3° La juridiction a proposé « de mandater le secrétariat général de la défense et de la sécurité nationale pour assurer la réécriture et l’actualisation du contrat général interministériel 2015 à 2019 sur la période de 2020 à 2025, en y intégrant la dimension capacitaire et sa traduction budgétaire concernant la direction générale de la sécurité civile et la gestion des crises ».
LÉGALITÉ ADMINISTRATIVE
Acte administratif
Permis de construire
Un particulier a contesté la légalité du permis de construire délivré par la commune d’Arnay-le-Duc qui a autorisé l’édification d’un laboratoire industriel à une société à responsabilité limitée.

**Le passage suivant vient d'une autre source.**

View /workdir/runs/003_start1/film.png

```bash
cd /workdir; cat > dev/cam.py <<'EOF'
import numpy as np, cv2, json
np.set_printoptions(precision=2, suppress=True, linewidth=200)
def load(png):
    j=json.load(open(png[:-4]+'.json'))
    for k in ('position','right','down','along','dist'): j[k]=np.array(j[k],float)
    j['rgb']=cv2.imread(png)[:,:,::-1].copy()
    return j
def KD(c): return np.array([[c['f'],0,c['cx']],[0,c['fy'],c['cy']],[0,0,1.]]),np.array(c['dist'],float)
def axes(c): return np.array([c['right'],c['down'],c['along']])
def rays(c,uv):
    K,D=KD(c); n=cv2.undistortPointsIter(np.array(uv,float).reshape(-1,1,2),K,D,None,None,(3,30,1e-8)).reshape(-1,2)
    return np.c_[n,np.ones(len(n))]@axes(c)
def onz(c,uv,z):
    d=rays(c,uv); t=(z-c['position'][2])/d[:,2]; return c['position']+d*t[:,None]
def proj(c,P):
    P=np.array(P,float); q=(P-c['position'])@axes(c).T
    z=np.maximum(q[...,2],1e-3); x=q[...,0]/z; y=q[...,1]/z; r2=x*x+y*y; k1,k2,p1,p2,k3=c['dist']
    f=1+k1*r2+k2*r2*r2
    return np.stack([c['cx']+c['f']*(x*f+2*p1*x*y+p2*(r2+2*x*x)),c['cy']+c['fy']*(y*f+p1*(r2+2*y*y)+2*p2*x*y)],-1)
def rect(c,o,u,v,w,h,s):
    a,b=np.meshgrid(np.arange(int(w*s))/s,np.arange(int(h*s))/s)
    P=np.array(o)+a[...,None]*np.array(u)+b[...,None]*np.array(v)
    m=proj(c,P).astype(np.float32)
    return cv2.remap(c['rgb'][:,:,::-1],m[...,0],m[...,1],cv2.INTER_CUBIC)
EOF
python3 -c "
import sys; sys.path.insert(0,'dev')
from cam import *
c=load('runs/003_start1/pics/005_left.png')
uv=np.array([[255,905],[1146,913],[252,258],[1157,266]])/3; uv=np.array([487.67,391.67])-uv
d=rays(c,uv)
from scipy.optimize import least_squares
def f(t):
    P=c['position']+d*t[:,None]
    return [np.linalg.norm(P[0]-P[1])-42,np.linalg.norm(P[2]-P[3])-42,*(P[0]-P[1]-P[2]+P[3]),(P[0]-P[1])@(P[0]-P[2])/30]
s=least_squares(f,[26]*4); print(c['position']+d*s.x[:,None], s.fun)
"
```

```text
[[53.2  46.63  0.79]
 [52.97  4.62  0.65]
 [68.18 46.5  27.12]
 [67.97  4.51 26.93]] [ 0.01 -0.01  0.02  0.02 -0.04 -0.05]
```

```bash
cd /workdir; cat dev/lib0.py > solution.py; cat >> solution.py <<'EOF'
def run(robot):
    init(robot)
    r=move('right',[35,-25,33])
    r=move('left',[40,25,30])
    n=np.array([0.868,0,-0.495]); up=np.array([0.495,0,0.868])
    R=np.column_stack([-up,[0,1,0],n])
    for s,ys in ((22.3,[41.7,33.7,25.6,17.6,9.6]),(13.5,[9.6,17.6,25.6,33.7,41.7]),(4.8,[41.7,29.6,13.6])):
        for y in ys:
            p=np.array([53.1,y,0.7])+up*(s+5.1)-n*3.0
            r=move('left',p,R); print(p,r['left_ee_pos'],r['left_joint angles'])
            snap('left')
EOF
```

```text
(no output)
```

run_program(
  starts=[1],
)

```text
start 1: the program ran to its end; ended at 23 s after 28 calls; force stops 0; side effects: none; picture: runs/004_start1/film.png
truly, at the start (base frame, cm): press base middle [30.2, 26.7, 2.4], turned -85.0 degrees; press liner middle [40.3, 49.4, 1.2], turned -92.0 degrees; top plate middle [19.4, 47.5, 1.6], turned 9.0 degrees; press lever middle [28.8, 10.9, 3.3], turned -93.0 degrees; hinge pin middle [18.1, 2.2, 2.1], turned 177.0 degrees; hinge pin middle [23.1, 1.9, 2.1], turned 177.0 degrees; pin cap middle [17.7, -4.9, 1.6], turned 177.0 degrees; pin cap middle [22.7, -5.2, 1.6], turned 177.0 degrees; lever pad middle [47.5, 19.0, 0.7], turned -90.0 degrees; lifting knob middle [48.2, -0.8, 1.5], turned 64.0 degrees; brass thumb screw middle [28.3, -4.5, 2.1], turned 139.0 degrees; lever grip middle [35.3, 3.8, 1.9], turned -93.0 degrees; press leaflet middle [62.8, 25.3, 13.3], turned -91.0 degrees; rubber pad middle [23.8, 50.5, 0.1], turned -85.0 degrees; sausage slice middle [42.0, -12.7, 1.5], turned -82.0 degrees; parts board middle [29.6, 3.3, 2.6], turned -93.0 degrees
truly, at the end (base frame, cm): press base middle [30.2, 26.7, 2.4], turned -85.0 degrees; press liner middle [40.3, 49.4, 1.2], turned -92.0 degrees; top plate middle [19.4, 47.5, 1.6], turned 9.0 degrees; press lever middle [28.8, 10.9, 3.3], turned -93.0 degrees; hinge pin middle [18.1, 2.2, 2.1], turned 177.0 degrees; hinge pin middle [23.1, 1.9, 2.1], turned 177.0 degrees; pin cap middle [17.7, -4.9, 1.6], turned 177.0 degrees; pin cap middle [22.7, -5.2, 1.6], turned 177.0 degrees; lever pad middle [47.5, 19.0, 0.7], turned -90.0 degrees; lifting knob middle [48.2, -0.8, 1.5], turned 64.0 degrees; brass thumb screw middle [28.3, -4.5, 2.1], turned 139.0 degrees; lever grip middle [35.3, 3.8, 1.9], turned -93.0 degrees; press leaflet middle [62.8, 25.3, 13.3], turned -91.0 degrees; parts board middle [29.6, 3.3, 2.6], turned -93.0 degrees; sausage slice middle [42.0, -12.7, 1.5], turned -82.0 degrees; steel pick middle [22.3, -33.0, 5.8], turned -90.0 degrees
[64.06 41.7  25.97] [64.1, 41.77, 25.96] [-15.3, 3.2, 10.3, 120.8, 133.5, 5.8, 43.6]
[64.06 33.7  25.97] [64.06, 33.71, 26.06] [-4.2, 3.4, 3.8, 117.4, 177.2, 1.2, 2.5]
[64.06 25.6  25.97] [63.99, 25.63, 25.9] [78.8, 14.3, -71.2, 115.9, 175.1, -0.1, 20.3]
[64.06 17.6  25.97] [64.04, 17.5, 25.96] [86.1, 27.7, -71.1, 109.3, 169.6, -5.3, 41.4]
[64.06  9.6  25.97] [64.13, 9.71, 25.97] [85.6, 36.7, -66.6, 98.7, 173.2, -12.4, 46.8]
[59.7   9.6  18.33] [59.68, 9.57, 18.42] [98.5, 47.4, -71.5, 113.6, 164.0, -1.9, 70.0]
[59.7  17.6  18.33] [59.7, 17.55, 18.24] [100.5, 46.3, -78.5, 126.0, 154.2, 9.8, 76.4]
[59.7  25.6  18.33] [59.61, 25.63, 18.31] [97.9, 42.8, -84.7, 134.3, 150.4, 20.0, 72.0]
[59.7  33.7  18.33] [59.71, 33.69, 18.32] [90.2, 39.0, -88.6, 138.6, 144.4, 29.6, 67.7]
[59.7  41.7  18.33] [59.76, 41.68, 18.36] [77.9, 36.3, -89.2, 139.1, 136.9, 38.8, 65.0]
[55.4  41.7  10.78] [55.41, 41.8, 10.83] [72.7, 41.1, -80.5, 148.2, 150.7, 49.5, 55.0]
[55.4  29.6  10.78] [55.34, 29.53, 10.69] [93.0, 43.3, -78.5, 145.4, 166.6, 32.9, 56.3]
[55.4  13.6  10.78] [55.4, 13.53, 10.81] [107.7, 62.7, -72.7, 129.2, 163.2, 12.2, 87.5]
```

Le Tribunal administratif de Dijon a rejeté la demande en annulation du permis de construire.
Le requérant a interjeté appel. Il a invoqué plusieurs moyens qui ont tous été écartés par la Cour administrative d’appel de Lyon.
Celui-ci reprochait notamment que le dossier de demande de permis ne comportait pas l’ensemble des documents exigés en matière de sécurité.
Bien que « les plans de situation, de masse et de façades des constructions projetées ne mentionnent rien des conditions d'accessibilité des engins de secours, et plus particulièrement les largeurs des voies et les emplacements des baies d'intervention pompiers », le SDIS a indiqué que « l'établissement est accessible sur quatre façades par une rue ayant les caractéristiques d'une voie engin et qu'il comporte notamment trois sorties vers l'extérieur ».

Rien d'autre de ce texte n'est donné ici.